The World Is Your Classroom: Lessons in Self-Renewal

By John W. Gardner

The Futurist (PP52-53)

May-June 2002

ganjineh

An innovative society is made up of individuals who continuously renew their thinking throughout their lives, the late John W. Gardner argued eloquently in his classic book Self-Renewal.

 

"Keep on growing," the commencement speakers say. "Don't go to seed. Let this be a beginning, not an ending." 

 

It is a good theme. Yet a high proportion of the young people who hear the speeches pay no heed, and by the time they are middle-aged they are absolutely mummified. Even some of the people who make the speeches are mummified. Why?

 

Unfortunately the commencement speakers never tell us why their advice to keep on learning is so hard to follow. The people interested in adult education have struggled heroically to increase the opportunities for self-development, and they have succeeded marvelously. Now they had better turn to the thing that is really blocking self-development­-the individual's own intricately designed, self-constructed prison, or to put it another way, the individual's incapacity for self-renewal.

 

A prison is not quite the appropriate image because the individual does not stop learning in all aspects of his life simultaneously. Many young people have stopped learning in the religious or spiritual dimensions of their lives long before they graduate from college. Some settle into rigid and unchanging political and economic views by the time they are 25 or 30. By their mid-30s most will have stopped acquiring new skills or new attitudes in any central aspect of their lives.

 

As we mature, we progressively narrow the scope and variety of our lives. Of all the interests we might pursue, we settle on a few. Of all the people with whom we might associate, we select a small number. We become caught in a web of fixed relationships. We develop set ways of doing things.

 

As the years go by, we view our familiar surroundings with less and less freshness of perception. We no longer look with a wakeful, perceiving eye at the faces of people we see every day, nor at any other features of our everyday world.

 

That is why travel is a vivid experience for most of us. At home we have lost the capacity to see what is before us. Travel shakes us out of our apathy, and we regain an attentiveness that heightens every experience. The exhilaration of travel has many sources, but surely one of them is that we recapture in some measure the unspoiled awareness of children.

 

It is not unusual to find that the major changes in life-marriage, a move to a new city, a change of jobs, or a national emergency-break the patterns of our lives and reveal to us quite suddenly how much we had been imprisoned by the comfortable web we had woven around ourselves. Unlike the jailbird, we don't know that we've been imprisoned until after we've broken out.

 

It was a characteristic experience during the Second World War that men and women who had been forced to break the pattern of their lives often discovered within themselves resources and abilities they had not known to exist.
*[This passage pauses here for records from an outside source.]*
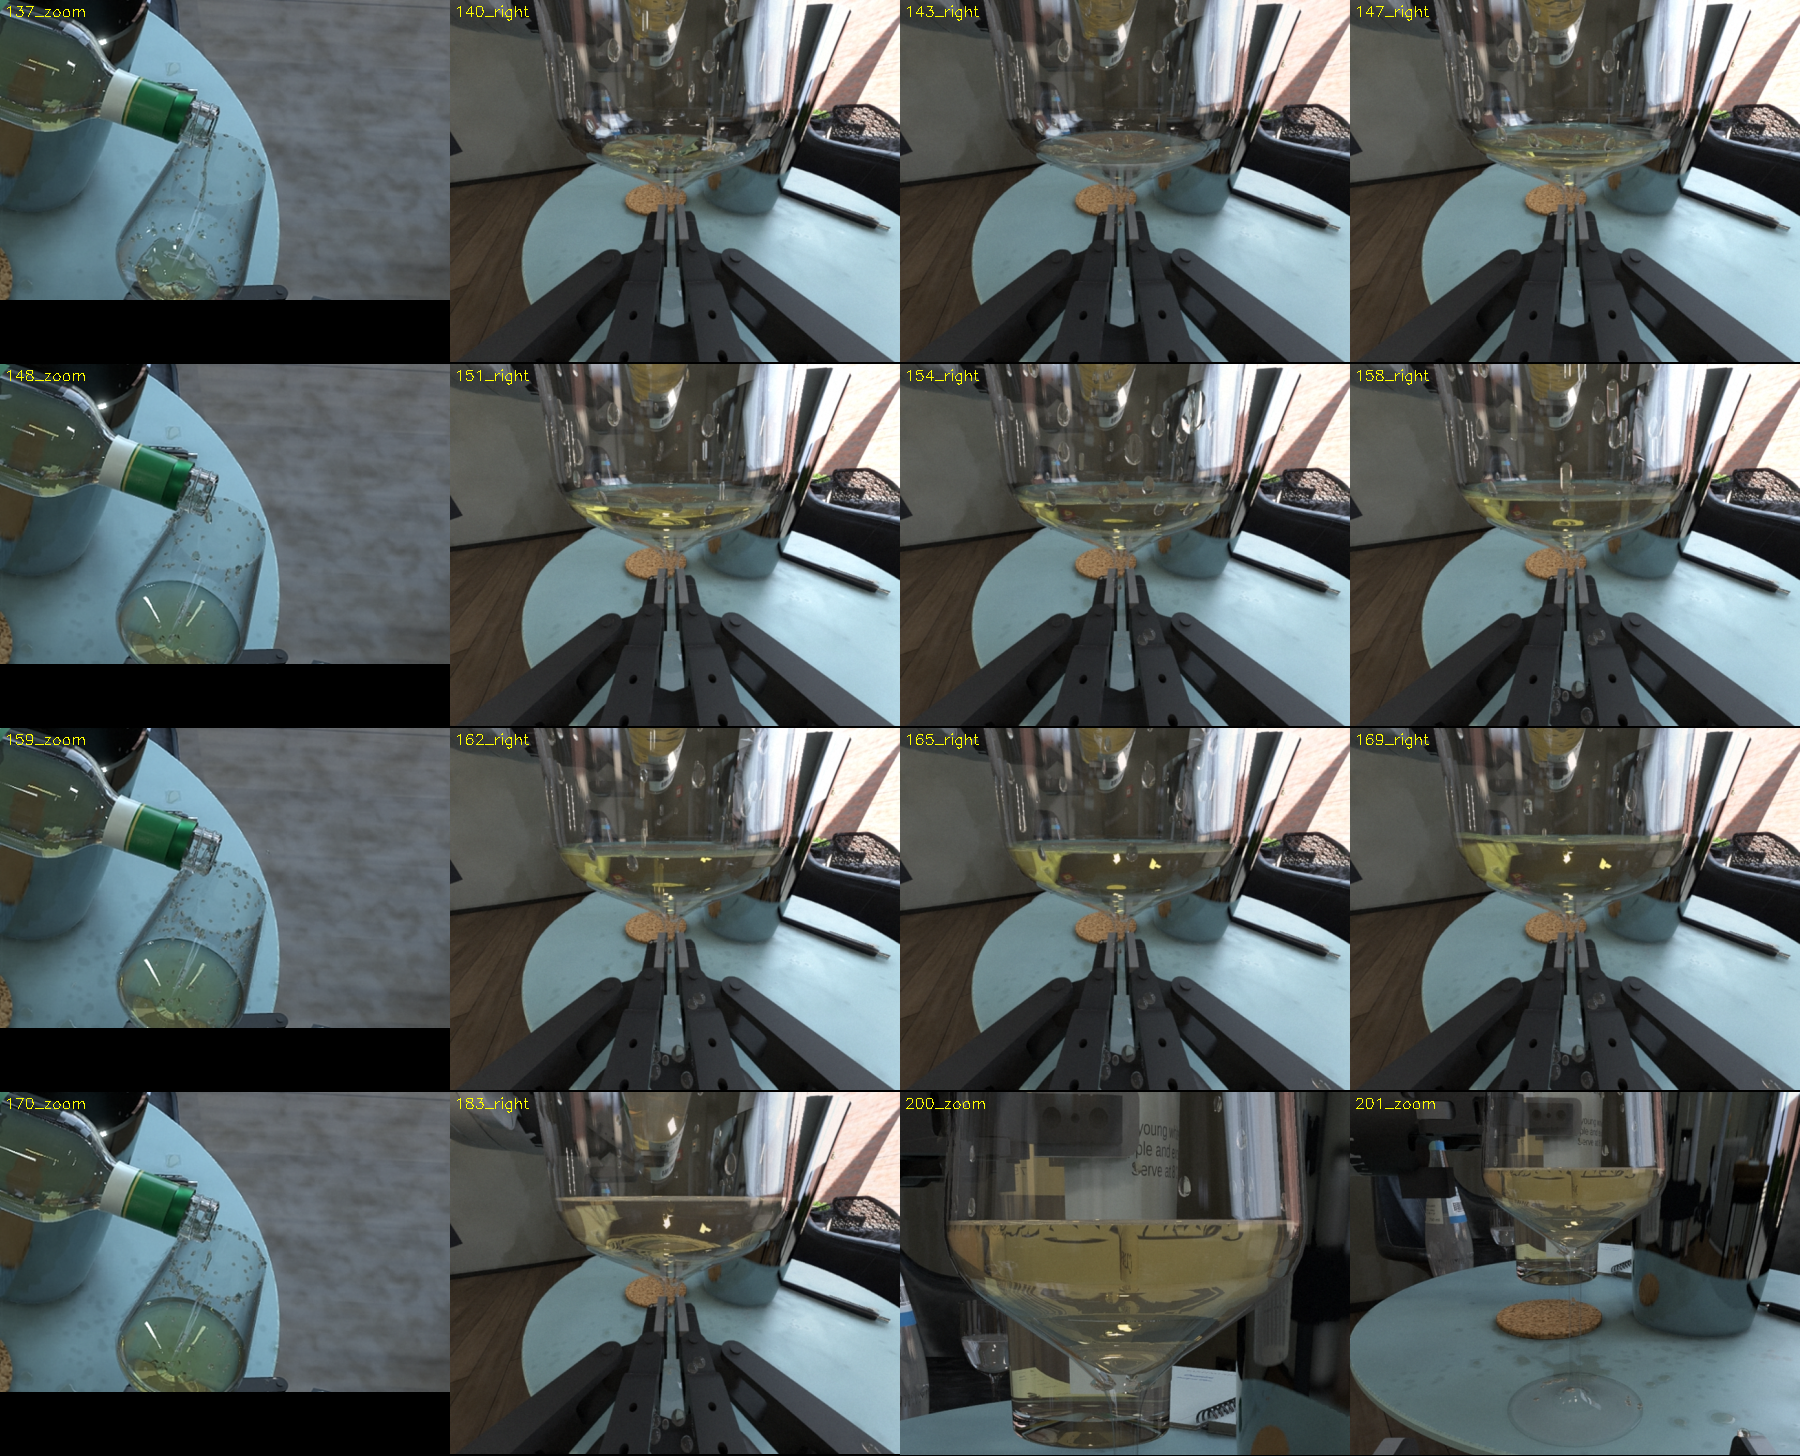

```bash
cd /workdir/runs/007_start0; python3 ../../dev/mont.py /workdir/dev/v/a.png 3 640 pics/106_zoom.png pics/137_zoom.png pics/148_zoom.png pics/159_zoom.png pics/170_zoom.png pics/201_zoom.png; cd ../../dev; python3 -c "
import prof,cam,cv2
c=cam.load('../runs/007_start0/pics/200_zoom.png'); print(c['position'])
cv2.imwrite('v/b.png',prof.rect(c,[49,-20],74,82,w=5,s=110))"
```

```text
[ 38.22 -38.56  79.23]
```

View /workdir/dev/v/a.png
How ironic that it should take war and disaster to bring about self-renewal on a large scale! It is an expensive way to accomplish it.

 

When we have learned to achieve such self-renewal without wars and other disasters, we shall have discovered one of the most important secrets a society can learn, a secret that will unlock new resources of vitality throughout a society. And we shall have done something to avert the hardening of the arteries that attacks so many societies. People who have lost their adaptiveness naturally resist change. The most stubborn protectors of their own vested interest are those who have lost the capacity for self-renewal.

 

Self-Development

 

No one knows why some individuals seem capable of self-renewal while others do not. But we have some important clues as to what the self-renewing person is like, and what we might do to foster renewal.

 

For self-renewing men and women the development of their own potentialities and the process of self-discovery never end. It is a sad but unarguable fact that most people go through their lives only partially aware of the full range of their abilities. As a boy in California I spent a good deal of time in the Mother Lode country, and like every boy of my age I listened raptly to the tales told by the old-time prospectors in that area, some of them veterans of the Klondike gold rush. Everyone of them had at least one good campfire story of a lost gold mine. The details varied: The original discoverer had died in the mine, or had gone crazy, or had been killed in a shooting scrape, or had just walked off thinking the mine worthless. But the central theme was constant: riches left untapped. I have come to believe that those tales offer a paradigm of education as most of us experience it. The mine is worked for a little while and then abandoned.

 

The development of abilities is at least in part a dialogue between individuals and their environment. If they have the ability and the environment demands it, it will surely develop. The young person with excellent athletic skills is likely to discover that ability fairly early. Almost any child with the gift for charming grown-ups will have no trouble discovering that talent. But most abilities are not so readily evoked by the common circumstances of life. The "mute, inglorious Miltons" are more numerous than one might suppose, particularly in an age in which even an articulate Milton might go un­noticed, certainly unrewarded. Most of us have potentialities that have never been developed simply because the circumstances of our lives never called them forth. 

 

Exploration of the full range of our own potentialities is not something that we can safely leave to the chances of life. It is something to be pursued systematically, or at least avidly, to the end of our days. We should look forward to an endless and unpredictable dialogue between our potentialities and the claims of life-not only the claims we encounter but the claims we invent. And by the potentialities I mean not just skills, but the full range capacities for sensing, wondering, learning, understanding, loving, and aspiring.

 

The ultimate goal of the educational system is to shift to the individual the burden of pursuing his own education. This will not be a widely shared pursuit until we get over our odd conviction that education is what goes on in school buildings and nowhere else. Not only does education continue when schooling ends, but it is not confined to what may be studied in adult education courses. The world is an incomparable classroom, and life is a memorable teacher for those who aren't afraid of her.

 

Excerpted from Self-Renewal: The Individ­ual and the Innovative Society by John W. Gardner. w.w. Norton, 1963 (reissued 1995).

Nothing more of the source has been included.